Recently, I came across a situation in which Cisco ASAs were being used in an active/standby configuration. However, public IP addresses assigned to the network were becoming limited and the standby IP address used in the failover configuration would be very handy if it could be assigned to some other use. The question then became: “How do we keep using failover but also free up some public IP addresses?” In this article, we will discuss two solutions to this issue.

CCNA Training – Resources (Intense)

I will use the diagram below to explain the problem:

To configure failover, you require a pair of Cisco ASAs meeting certain requirements. In an active/standby failover configuration, one ASA will be the active one and if it fails (or some other failover policy is met), then the standby ASA will take over. In a standard Cisco failover configuration, you need to have a standby IP address configured on all interfaces of the Cisco ASAs. This means that you should have at least two free IP addresses when doing ASA failover.

Hint: You can refer to this article on the Intense School site to learn more about failover on the Cisco ASA.
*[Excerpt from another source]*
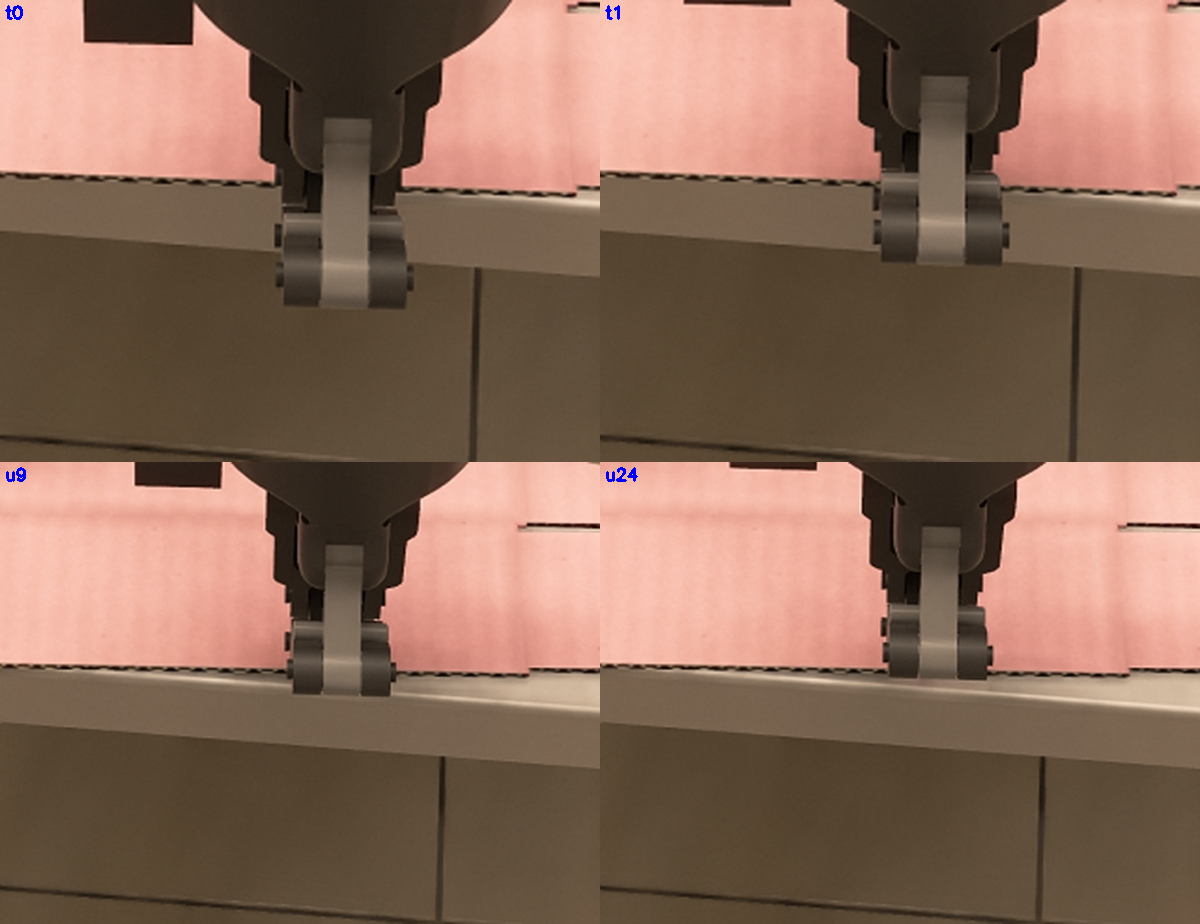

You normally would not have any problems with this requirement on your internal network because of the large private IP address space available for use. The problem can arise on the public-facing leg of your network. For example, if you have a /30 public IP address block from your ISP, it means there are only two usable IP addresses in that block—one for your ISP and one for you. In such a case, there is no extra IP address to be used as a standby IP address.

Solution 1: Redesign the Internet Edge

The first solution is to redesign the Internet edge of your network. What this basically means is that you place a Layer 3 device in front of your ASA pair and that device is the one that connects to your ISP. With this design, you can now use a private IP address block between your ASAs and the Layer 3 device, so a standby IP address should not be a problem.

You need to think about the changes to your network if you use this solution because you have introduced a routed hop on the network. For example, are you going to move your NAT configuration to the router or you will keep it on the ASA? If you will be leaving your NAT configuration on the ASA, then you need to sort out routing on the Layer 3 device, e.g., static routes to point to the ASA for translated addresses.

Solution 2: Don’t Configure a Standby IP Address

No, I didn’t make a mistake with the sub-heading. The truth is that failover will still work even if you don’t configure standby IP addresses; however, this configuration is not recommended by Cisco.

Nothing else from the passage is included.